À Toulouse comme ailleurs, le Pari Mutuel Urbain (PMU), lieu de socialisation sans barrière, incarne une « deuxième famille » pour les habitués. Derrière le comptoir, le taulier régule, écoute et s’adapte face aux défis d’un modèle en mutation.
Dans certains quartiers comme à la Faourette à Toulouse, le PMU est plus qu’un bar à paris hippiques : c’est un repère, un lieu où les solitudes se rencontrent autour d’un café ou d’un ticket de jeu. « C’est un lieu de convivialité où je vais faire mes courses, boire mon café », explique Isabelle Gousmar, maire de Montjoire près de Toulouse.
Le PMU comme centre de socialisation
D’après la sociologue Mirabelle Barbier, le PMU est une institution de socialisation, dépourvue de « barrières financières et symboliques », comme elle le développe dans « Microcomptoirs.
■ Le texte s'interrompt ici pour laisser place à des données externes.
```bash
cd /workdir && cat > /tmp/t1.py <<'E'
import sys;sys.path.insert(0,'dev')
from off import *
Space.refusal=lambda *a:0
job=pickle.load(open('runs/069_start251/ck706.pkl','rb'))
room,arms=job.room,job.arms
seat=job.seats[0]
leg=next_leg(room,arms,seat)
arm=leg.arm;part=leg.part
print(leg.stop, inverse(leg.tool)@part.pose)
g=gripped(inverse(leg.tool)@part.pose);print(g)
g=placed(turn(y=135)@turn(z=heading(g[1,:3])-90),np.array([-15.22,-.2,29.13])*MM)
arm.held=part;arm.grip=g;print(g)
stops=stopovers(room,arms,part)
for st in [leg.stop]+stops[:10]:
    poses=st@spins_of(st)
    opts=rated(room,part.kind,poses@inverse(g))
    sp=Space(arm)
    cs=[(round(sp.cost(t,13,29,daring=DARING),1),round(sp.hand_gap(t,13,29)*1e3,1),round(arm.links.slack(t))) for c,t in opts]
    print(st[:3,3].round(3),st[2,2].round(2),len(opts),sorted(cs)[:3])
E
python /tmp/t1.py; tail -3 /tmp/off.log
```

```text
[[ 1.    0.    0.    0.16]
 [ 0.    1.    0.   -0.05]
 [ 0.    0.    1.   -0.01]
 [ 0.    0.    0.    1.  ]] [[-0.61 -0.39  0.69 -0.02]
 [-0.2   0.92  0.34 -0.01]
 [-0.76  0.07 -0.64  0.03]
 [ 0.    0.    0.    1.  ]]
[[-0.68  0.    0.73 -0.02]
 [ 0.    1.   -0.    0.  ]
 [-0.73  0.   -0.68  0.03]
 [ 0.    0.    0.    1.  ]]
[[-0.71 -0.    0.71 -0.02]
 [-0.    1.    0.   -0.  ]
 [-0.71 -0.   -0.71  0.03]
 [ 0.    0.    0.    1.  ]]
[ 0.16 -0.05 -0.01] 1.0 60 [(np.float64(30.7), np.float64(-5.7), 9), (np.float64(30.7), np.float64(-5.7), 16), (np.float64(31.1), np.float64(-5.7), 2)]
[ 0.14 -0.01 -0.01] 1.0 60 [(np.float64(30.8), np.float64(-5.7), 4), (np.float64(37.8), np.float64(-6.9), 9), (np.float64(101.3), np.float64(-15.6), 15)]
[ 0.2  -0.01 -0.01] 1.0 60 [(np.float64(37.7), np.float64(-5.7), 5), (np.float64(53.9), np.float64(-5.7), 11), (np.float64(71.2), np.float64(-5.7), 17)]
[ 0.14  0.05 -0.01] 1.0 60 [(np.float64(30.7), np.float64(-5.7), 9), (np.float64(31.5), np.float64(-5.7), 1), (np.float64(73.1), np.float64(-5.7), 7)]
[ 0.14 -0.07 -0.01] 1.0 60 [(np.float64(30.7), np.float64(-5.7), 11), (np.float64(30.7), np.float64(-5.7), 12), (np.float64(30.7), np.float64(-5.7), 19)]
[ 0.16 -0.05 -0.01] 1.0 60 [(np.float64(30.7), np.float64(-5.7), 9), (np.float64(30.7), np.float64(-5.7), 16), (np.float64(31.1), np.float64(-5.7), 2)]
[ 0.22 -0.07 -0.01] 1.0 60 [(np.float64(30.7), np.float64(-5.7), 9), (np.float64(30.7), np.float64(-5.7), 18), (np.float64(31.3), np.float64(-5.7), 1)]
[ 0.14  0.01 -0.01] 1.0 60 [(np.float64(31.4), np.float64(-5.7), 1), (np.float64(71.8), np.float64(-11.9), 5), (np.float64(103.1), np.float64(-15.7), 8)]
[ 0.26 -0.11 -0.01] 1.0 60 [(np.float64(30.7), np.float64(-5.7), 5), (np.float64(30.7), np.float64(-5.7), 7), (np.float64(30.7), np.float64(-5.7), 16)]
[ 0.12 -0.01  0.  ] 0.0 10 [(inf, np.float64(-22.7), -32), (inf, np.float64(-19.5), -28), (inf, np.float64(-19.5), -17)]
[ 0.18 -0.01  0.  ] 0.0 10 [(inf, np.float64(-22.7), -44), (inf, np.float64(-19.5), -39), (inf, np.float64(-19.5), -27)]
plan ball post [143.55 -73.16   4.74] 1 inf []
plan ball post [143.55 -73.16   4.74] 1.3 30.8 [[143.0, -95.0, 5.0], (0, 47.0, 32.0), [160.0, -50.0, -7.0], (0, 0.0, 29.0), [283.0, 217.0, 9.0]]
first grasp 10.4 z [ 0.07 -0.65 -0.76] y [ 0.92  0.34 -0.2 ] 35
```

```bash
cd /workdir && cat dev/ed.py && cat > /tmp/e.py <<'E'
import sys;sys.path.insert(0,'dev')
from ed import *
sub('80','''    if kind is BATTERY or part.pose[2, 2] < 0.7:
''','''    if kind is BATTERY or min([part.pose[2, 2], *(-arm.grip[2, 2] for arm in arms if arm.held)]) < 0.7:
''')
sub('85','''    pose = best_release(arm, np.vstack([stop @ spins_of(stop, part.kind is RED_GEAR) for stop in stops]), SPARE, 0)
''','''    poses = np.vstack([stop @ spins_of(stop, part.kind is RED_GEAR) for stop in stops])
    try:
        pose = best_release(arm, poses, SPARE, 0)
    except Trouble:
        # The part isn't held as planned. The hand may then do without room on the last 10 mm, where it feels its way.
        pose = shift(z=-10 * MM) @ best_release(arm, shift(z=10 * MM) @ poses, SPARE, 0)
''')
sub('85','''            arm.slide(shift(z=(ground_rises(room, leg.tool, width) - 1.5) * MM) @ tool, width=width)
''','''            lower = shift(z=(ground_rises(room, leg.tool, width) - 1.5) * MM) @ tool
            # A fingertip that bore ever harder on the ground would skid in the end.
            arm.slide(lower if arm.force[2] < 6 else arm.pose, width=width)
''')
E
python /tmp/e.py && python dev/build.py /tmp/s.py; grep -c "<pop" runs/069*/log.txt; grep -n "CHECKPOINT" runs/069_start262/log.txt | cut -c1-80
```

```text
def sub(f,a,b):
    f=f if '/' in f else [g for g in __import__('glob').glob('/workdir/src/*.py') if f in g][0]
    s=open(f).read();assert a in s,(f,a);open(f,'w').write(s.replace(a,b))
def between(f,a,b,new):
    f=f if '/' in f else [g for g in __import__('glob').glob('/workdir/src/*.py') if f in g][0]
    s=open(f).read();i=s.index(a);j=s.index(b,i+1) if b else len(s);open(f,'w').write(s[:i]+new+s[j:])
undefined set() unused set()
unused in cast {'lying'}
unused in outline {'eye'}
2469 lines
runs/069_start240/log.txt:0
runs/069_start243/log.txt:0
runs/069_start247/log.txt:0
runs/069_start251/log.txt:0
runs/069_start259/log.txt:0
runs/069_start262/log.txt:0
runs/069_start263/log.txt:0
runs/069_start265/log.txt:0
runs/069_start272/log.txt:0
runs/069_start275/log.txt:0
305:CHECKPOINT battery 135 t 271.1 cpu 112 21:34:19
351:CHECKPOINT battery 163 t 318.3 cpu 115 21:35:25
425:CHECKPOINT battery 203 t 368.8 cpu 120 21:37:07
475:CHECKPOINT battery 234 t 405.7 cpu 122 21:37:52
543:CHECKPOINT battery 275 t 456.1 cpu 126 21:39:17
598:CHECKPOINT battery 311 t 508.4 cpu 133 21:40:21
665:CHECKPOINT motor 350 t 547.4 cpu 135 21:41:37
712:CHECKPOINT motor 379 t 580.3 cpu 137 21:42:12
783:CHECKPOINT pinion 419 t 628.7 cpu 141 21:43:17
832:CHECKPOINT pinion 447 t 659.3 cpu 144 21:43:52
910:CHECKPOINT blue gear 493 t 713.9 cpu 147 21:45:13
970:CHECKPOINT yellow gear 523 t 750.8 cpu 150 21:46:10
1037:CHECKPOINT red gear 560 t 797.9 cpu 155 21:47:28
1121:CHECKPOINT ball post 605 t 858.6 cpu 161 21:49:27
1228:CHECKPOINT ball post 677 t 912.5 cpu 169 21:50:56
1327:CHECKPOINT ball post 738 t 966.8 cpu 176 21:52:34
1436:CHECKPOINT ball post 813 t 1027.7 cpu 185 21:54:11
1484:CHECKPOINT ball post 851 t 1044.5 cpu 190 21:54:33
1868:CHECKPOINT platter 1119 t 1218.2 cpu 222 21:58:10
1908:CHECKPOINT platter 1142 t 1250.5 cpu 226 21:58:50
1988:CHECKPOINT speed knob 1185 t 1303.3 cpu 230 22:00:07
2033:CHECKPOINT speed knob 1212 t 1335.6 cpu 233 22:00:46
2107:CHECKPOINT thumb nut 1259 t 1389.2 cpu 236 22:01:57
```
Enquête sociologique sur la France des PMU », publiée par la fondation Jean-Jaurès, à laquelle elle a participé.
Fréquenté surtout par des hommes, le PMU est d’abord un espace de discussions. « C’est le canal privilégié pour glaner des informations et échanger des services, d’après la sociologue, c’est un espace où l’on met à distance tous les sujets qui créent des conflits, comme la politique. » Il est donc fréquent que les clients « s’autocensurent, parce qu’on ne sait pas ce que pense le voisin » précise-t-elle. Le PMU crée aussi un sentiment de camaraderie, qui s’illustre par une « solidarité de comptoir et la culture des petits gestes. » « On paye un verre ou un ticket à celui qui est en difficulté », explique la sociologue.
Une « deuxième famille »
L’établissement devient ainsi un « espace de détente, un moment à soi, où l’on vient oublier les tracas du quotidien », selon la chercheuse. Cette convivialité, recherchée par les tauliers et les clients, fait du PMU un « lieu d’accueil des solitudes et d’intégration, pour les personnes socialement isolées », souvent issues des classes populaires, de l’immigration, au chômage ou bien à la retraite. Le PMU apparaît ainsi tel un « point de repère, qui permet de s’intégrer assez facilement dans la vie d’un quartier ou d’un territoire. »
Le taulier est la figure de proue du PMU. Il est d’abord un « régulateur des comportements » : c’est lui qui impose la politesse et tempère certains débats. Il est aussi un « confident » pour certains turfistes. « Les clients se sollicitent peu entre eux mais sollicitent le taulier quand ils ont un problème personnel », explique Mirabelle Barbier. Le taulier est ainsi la figure de cette « deuxième famille », qu’est le PMU pour certains clients, selon la sociologue.
Quel avenir pour les PMU ?
« L’activité PMU n’est pas toujours rentable » explique-t-elle. Dès le 15 du mois, les clients réguliers consomment moins. Cela pousse les tauliers à diversifier leurs activités, notamment en draguant une clientèle féminine. « Ils organisent des soirées karaokés, des grandes terrasses, voire même séparent les activités bar et turf, pour que les femmes puissent venir entre copines. »
D’autres établissements organisent des évènements en rapport avec le terroir. « En Bourgogne, ils se la jouent sommeliers, dans le Calvados, ils proposent des bons plans coquilles Saint-Jacques », explique Mirabelle Barbier. Mais aussi, certains PMU deviennent des épiceries, comme à Montjoire. « Les tauliers travaillent avec les producteurs locaux », explique la maire Isabelle Gousmar. Un véritable poumon pour l’économie locale, pour lequel « on se battra », s’il venait à fermer affirme la maire haut-garonnaise.